To the game's credit, frame-rates remain solidly at 30fps throughout the entire sequence, and this level of stability continues as we enter the surrounding rooms and corridors. Occasionally, we're graced with a mild screen wobble - caused by adaptive v-sync tearing when traversing some areas - but these issues quickly disappear.

Moving into exterior locations, a different turn of events unfolds. More open locations combined with continued use of advanced effects work can impact performance to a certain extent. Tearing and frame-rate drops result in judder and reduced controller response here, with this having a knock-on effect to gameplay. Performance suffers just as we take aim at surrounding enemies, and the variable levels of latency and visible stutter make it harder to take accurate shots. Once the engine catches its breath and frame-rates stabilise these issues are fully resolved.

Thankfully, outside of this one particular scene, performance elsewhere in the game is noticeably more solid in the areas we tested. Outdoor shootouts set in the second act only exhibit minor tearing or dropped frames, with the experience feeling more consistent as a result. Cut-scenes hold up well too, although we do encounter the odd stutter from time to time, which is quickly resolved.

The overall impression is that Quantum Break is well-optimised around Xbox One hardware, with a mostly stable level of performance and some unique visual effects work. Similar to Alan Wake, there's the sense that Remedy has shaped its own aesthetic here, creating a distinctive title. The question remains as to whether some of the trades Remedy has made perhaps cut too deep into the overall quality of the presentation. That said, the opening few hours only offer a slice of the overall experience. Existing trailers showcase far more in the way of action-packed scenes with bigger set-pieces that push the engine much further than anything we've seen thus far. Based on this initial playtest, we can't wait to get further into the game to see just how far Remedy is able to push this technology.

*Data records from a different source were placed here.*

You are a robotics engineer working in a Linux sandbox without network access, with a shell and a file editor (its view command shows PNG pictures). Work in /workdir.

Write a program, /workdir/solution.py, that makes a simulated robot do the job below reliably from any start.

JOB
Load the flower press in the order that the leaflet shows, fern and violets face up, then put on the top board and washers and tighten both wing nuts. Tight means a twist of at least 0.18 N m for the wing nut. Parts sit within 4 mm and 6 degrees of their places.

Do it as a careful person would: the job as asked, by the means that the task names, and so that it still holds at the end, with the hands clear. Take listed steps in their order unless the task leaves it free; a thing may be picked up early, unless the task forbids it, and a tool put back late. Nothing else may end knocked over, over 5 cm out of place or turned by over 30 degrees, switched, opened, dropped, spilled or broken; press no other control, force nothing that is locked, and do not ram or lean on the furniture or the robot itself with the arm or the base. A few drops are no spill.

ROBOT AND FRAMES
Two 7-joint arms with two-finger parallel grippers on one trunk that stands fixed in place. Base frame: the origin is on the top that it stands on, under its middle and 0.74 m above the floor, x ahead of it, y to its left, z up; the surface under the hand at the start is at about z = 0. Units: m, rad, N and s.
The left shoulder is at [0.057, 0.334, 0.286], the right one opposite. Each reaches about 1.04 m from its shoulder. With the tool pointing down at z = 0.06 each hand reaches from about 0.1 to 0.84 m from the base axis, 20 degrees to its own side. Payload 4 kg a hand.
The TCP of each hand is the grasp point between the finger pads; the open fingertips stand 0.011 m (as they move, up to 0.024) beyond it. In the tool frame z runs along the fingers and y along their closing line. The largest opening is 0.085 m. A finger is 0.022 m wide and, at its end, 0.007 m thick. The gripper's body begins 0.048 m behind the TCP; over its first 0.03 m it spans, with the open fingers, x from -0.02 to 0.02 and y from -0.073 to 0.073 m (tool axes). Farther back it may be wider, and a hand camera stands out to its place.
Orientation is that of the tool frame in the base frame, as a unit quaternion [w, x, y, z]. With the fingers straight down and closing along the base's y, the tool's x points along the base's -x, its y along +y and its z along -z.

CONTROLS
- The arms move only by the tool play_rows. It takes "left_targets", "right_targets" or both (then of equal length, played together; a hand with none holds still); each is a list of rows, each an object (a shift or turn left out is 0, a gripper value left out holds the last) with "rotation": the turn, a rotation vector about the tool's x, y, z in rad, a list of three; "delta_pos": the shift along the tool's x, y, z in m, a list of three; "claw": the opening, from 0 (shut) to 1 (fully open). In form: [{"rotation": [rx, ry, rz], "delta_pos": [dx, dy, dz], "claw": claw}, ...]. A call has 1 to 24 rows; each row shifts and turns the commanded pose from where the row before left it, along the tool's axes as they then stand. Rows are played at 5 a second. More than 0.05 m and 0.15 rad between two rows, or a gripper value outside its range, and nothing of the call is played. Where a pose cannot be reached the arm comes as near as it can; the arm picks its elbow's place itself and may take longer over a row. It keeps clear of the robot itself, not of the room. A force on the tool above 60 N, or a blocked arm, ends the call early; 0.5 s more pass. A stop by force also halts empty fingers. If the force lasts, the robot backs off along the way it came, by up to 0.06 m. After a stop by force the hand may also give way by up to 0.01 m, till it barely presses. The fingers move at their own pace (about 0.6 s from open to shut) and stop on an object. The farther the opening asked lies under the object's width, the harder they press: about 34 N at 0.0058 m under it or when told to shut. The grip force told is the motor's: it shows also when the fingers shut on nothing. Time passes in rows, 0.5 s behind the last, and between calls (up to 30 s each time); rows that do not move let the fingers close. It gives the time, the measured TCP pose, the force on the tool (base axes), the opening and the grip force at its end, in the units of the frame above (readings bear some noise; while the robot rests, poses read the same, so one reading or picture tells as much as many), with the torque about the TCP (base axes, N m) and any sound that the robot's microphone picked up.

But let's not forget that there's also a PC version in development too. We didn't have time to sample this at the press event, but Remedy were pretty open on the state of the build at that time. Limited to 1080p at 30fps, it still required plenty of work before launch. The developer is promising a maximum 4K experience, but it remains to be seen exactly how this will pan out, or exactly what kind of hardware will be required to make this happen [UPDATE 20/3/16 07:35am: We previously said that Remedy promised 4K at 60fps - this is an error, the developer has only confirmed 4K support and made no comment about performance at this resolution]. Confidence in the Windows App Store and the Universal Windows Platform here at Digital Foundry isn't exactly high right now, as we continue to struggle with Gears of War: Ultimate Edition on PC - fingers crossed that Remedy's PC work delivers a much more polished, optimised product.